What follows is power move after power move — in between moving shows of love between Rachel and Nick and a wedding ceremony that lives up to the “crazy rich” title — with Rachel impressing the Aunties and Nick’s friends (“She’s a fighter,” Colin remarks admiringly to Nick), and getting under Eleanor’s skin. But the film pulls another dramatic reveal on you just as you begin to settle into the celebratory atmosphere. Crazy Rich Asians reverts back to its soapy trappings when Eleanor reveals that her private detective has found that Rachel’s dead father is very much alive, and that she was born out of an affair. The film very nearly suffers from the soapy twists, all of which come straight out of Kwan’s novel. But Chu doesn’t seem as interested in playing up the drama as he is in what comes of it: a touching reconciliation between Rachel and her mother Kerry (Tan Kheng Hua), and a glimpse of Kerry’s immigrant struggles. For all of the film’s dedication to wealth porn, at its heart, the immigrant experience remains essential.

It’s Rachel’s status as the daughter of an immigrant that she proudly claims in the climactic stand-off with Eleanor at, fittingly, a mahjong table. Easily the best, most riveting scene in the film, the mahjong game is another film-only addition by Chu that perfectly hones in on the story’s core exploration of Asian-American identity.

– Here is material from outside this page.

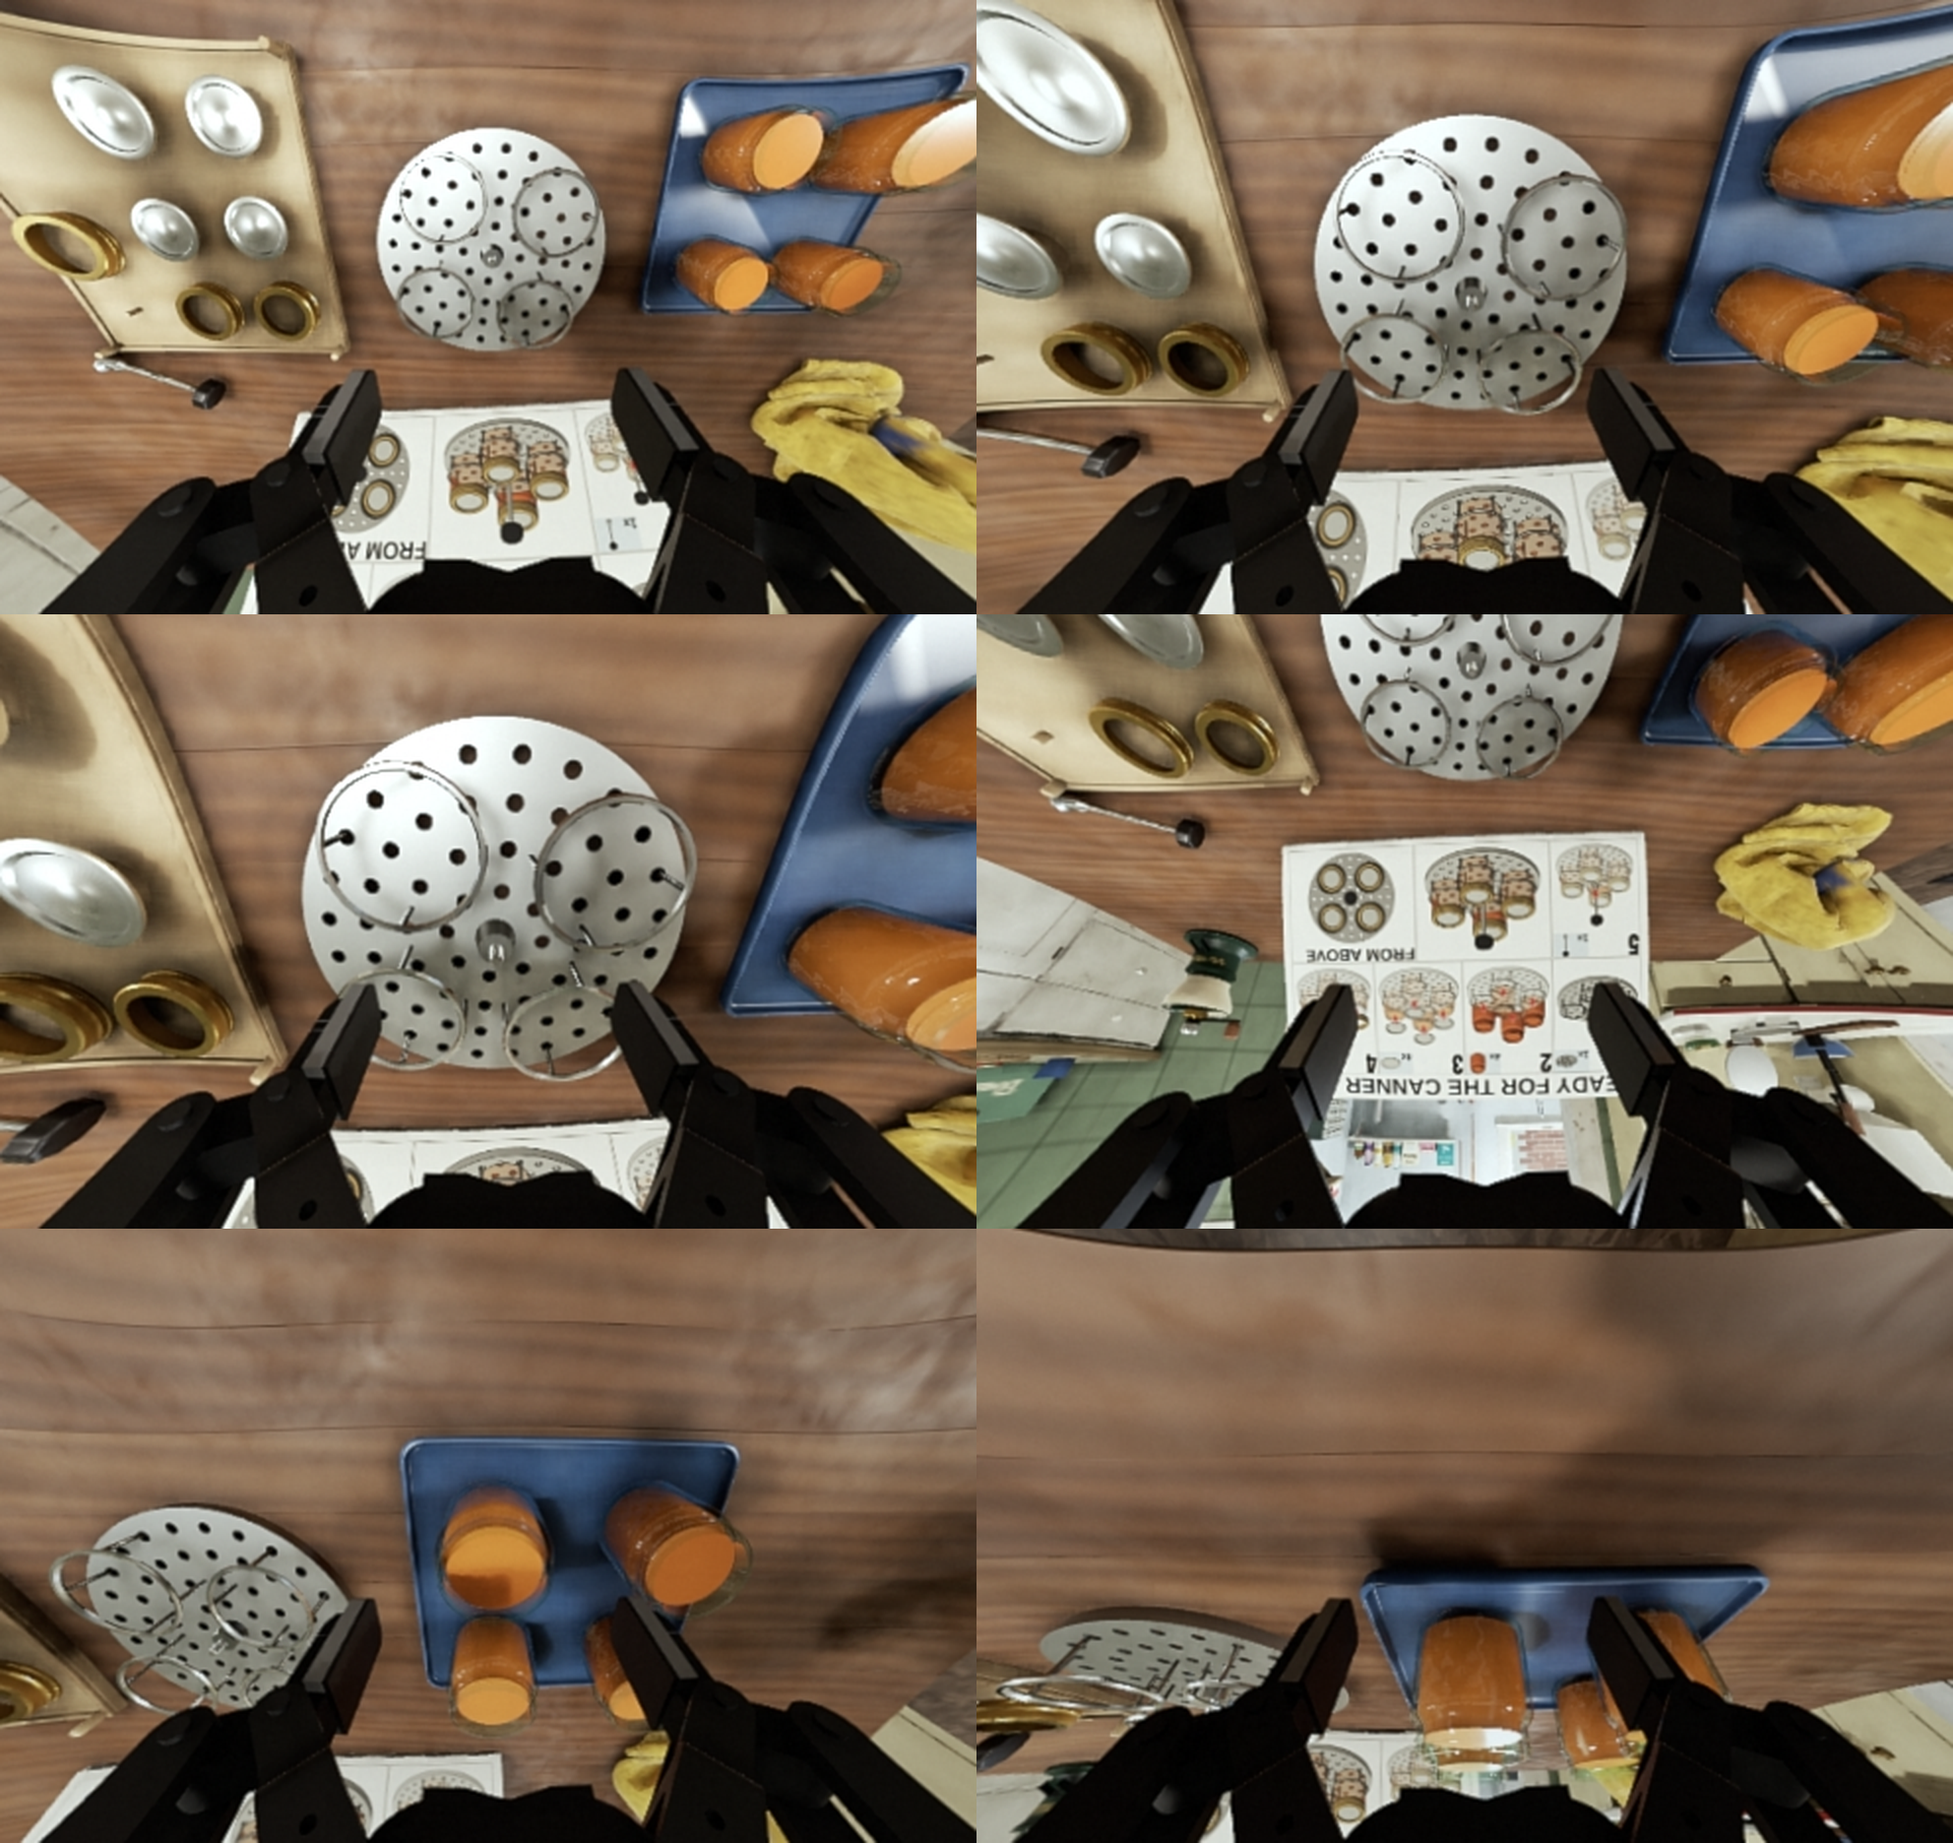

The entire scene is loaded with meaning and tension, as the mahjong tiles clatter and exchange hands like a ballet, or better yet, like a battle. The game isn’t simply over Nick or even over Rachel earning Eleanor’s approval, but over Rachel’s reconciling the two sides of her cultural identity. Rachel reveals that she made the painful decision to turn down Nick’s proposal and gives up the tile that Eleanor needs to win, leaving her with the victory and with devastating kicker that when Nick ultimately marries a woman worthy of him, “it will be because of me. A poor, raised-by-a-single-mother, low class, immigrant nobody.” With that, Rachel leaves and shows her tiles: she had the winning hand all along.